ASUS's NVIDIA RTX Spark Laptops Could Give The MacBook Pro Some Competition
Engadget's Steve Dent reports that ASUS's new ProArt P16 and P14 laptops, powered by NVIDIA's RTX Spark chip, present a compelling challenge to Apple's MacBook Pro lineup for creative professionals. The ProArt P16 measures just 3.9 pounds and 0.51 inches thick, while the ProArt P14 is 3.2 pounds and 0.55 inches — both significantly slimmer and lighter than the equivalent MacBook Pro models. ASUS has equipped both laptops with Lumina Pro OLED displays offering up to 4K resolution (3K on the P14), 120Hz refresh rates, 1,600 nits of peak brightness, 100 percent DCI-P3 coverage, and Delta E less than 1 color accuracy — matching or exceeding Apple's XDR displays while offering superior OLED contrast and black levels.

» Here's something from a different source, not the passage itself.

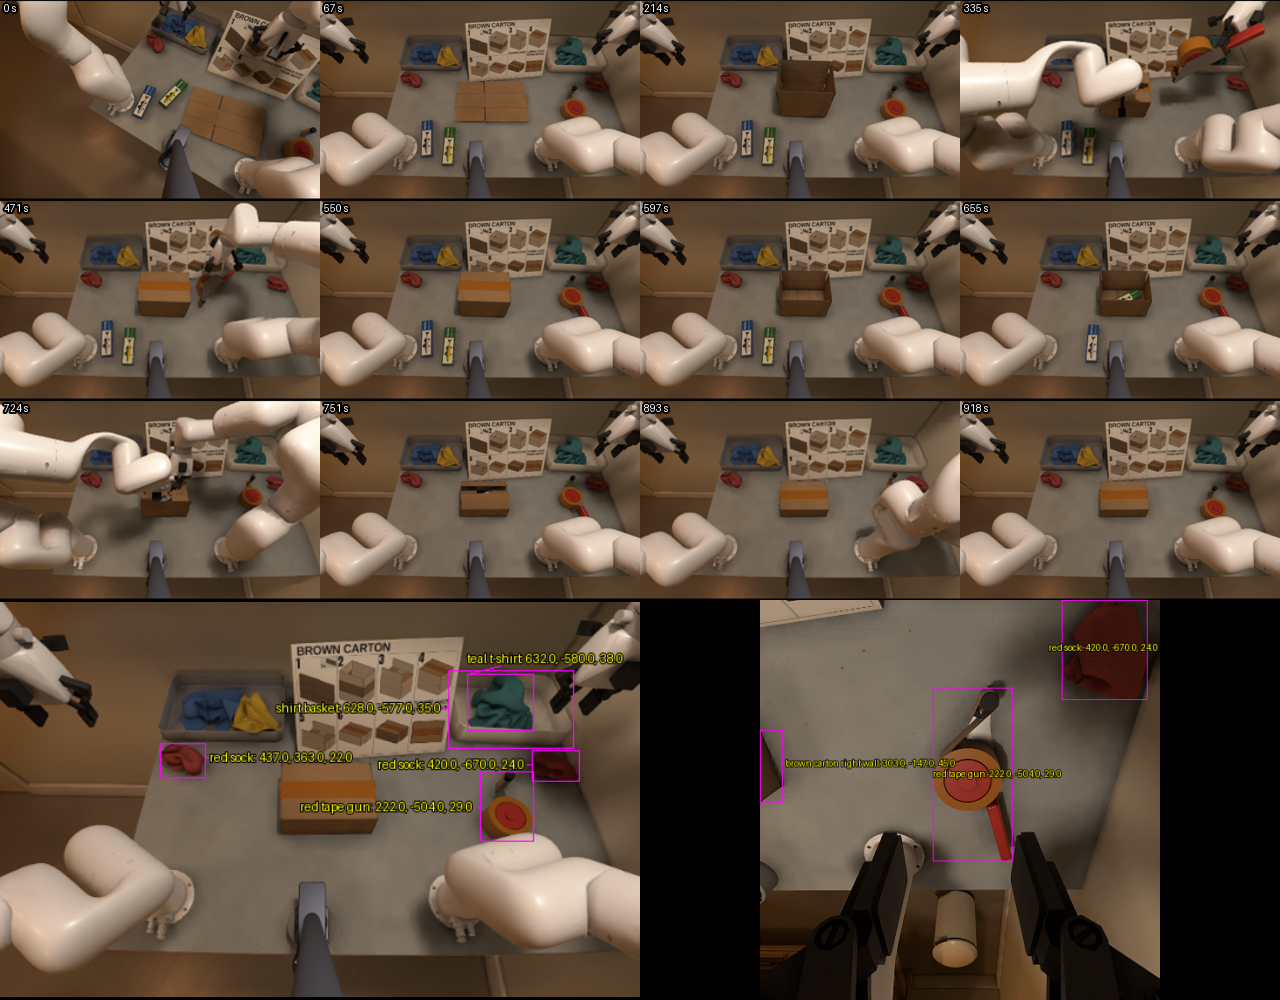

According to Engadget, the RTX Spark-powered ProArt laptops are designed for demanding creative workflows beyond what previous Windows on Arm systems could handle. ASUS claims the laptops can render ultra-large 90GB-plus 3D scenes, edit 12K 4:2:2 video, run 120-billion-parameter LLMs with up to 1 million tokens of context, and play AAA games at 1440p and 100 frames per second — all leveraging the chip's 128GB of unified memory, RTX 5070-class Blackwell GPU, and dedicated AI neural processing unit. The systems support key content creation applications including Adobe Creative Cloud, Blackmagic DaVinci Resolve 21, and Blender for Windows 11 on Arm.
The article notes that key questions remain: pricing has not been revealed, battery life under creative workloads is unknown, and Windows 11's Copilot+ integration remains uneven. However, the hardware combination of RTX Spark's GPU performance, OLED display quality, and slim design positions the ProArt lineup as a genuine alternative for video editors, photographers, and other creators who currently rely on MacBook Pros. ASUS's laptops will launch alongside the first wave of RTX Spark devices in the second half of 2026.